Closer Look: Labor Market Surveys

  •    A survey of 60,000 households nationwide—an incredibly large sample size for a national survey—generates the data set used to calculate the unemployment rate, the size of the labor force, part-time and full-time employment, the reasons for and duration of unemployment, and employment status by age, educational attainment, and race. The “household survey” has been conducted essentially the same way since 1940, and although it has been “modified” over the years, the basic framework of the data set has stayed the same. The last major modification to the data set (and to how the data is collected) came in 1994. To put a sample size of 60,000 households into perspective, nationwide polling firms typically poll around 1,000 people for their opinion on presidential races.
  • The headline unemployment rate (6.3% in May 2014) is calculated by dividing the number of unemployed (9.8 million in May 2014) by the number of people in the labor force (155.6 million). The civilian population over the age of 16 stood at 247.6 million in May 2014. A person is identified as being part of the labor force if they are over 16, have a job (employed), or do not have a job (unemployed) but are actively looking for work. A person is not in the labor force if they are neither employed nor unemployed. This category includes retired persons, students, those taking care of children or other family members, and others who are neither working nor seeking work.
  • In May 2014, the labor force was 155.6 million, which consisted of 145.8 million employed people and 9.8 million unemployed people. Another 92.0 million people over the age of 16 were classified as not in the labor force. The 155.6 million people in the labor force plus the 92.0 million people not in the labor force is equal to the over-16 civilian population, 247.6 million.

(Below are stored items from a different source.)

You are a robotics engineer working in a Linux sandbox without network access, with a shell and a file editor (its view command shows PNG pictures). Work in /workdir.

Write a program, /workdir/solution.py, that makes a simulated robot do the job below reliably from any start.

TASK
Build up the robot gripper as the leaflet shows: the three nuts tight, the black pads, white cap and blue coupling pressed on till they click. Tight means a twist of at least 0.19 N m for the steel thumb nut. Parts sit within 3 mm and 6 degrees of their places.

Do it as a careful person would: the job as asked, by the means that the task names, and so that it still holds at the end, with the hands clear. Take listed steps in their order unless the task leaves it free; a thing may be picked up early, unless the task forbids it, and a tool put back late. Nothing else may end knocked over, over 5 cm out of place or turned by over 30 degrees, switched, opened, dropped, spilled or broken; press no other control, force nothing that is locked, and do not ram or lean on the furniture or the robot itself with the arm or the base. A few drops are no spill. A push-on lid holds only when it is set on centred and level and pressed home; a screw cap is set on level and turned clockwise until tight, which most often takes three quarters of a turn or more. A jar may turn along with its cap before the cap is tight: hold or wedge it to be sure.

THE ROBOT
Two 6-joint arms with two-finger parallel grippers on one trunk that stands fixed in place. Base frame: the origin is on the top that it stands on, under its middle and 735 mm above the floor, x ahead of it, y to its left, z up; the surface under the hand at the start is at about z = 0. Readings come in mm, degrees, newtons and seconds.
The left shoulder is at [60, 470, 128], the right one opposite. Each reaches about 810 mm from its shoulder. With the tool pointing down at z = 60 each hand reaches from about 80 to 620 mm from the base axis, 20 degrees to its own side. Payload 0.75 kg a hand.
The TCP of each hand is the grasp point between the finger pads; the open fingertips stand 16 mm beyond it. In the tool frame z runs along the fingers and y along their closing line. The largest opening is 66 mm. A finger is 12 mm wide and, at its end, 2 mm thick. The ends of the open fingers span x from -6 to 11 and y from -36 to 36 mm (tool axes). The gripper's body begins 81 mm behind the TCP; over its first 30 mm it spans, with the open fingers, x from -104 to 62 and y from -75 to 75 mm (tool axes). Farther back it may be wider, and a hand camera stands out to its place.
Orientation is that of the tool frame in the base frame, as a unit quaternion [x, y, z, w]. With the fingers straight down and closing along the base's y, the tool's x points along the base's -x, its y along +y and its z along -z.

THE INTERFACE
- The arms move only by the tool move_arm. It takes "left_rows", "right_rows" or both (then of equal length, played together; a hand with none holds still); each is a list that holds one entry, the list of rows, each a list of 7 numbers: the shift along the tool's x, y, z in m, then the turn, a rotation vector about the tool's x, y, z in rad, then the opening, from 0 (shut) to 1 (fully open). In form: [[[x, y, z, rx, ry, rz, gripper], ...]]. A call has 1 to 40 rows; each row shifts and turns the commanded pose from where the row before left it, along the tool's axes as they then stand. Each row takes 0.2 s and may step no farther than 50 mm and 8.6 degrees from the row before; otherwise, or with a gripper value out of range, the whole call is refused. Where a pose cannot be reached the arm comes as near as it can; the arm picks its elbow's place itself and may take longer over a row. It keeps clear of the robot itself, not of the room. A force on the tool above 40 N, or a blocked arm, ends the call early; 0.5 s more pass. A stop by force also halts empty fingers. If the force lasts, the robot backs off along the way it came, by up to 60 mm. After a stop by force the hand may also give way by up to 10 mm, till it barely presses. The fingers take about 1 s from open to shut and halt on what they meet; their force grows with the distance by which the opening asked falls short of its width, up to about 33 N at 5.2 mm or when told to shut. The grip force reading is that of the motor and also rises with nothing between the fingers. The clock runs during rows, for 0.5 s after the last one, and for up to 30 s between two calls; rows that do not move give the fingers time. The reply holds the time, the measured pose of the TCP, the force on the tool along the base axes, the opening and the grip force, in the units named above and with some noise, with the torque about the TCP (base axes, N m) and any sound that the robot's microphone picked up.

  • The payroll job count data are culled from a survey of 440,000 business establishments across the country. The sample includes about 141,000 businesses and government agencies, which covers approximately 486,000 individual worksites drawn from a sampling frame of Unemployment Insurance (UI) tax accounts covering roughly 9 million establishments. The sample includes approximately one-third of all nonfarm payroll employees. From these data, a large number of employment, hours, and earnings series in considerable industry and geographic detail are prepared and published each month.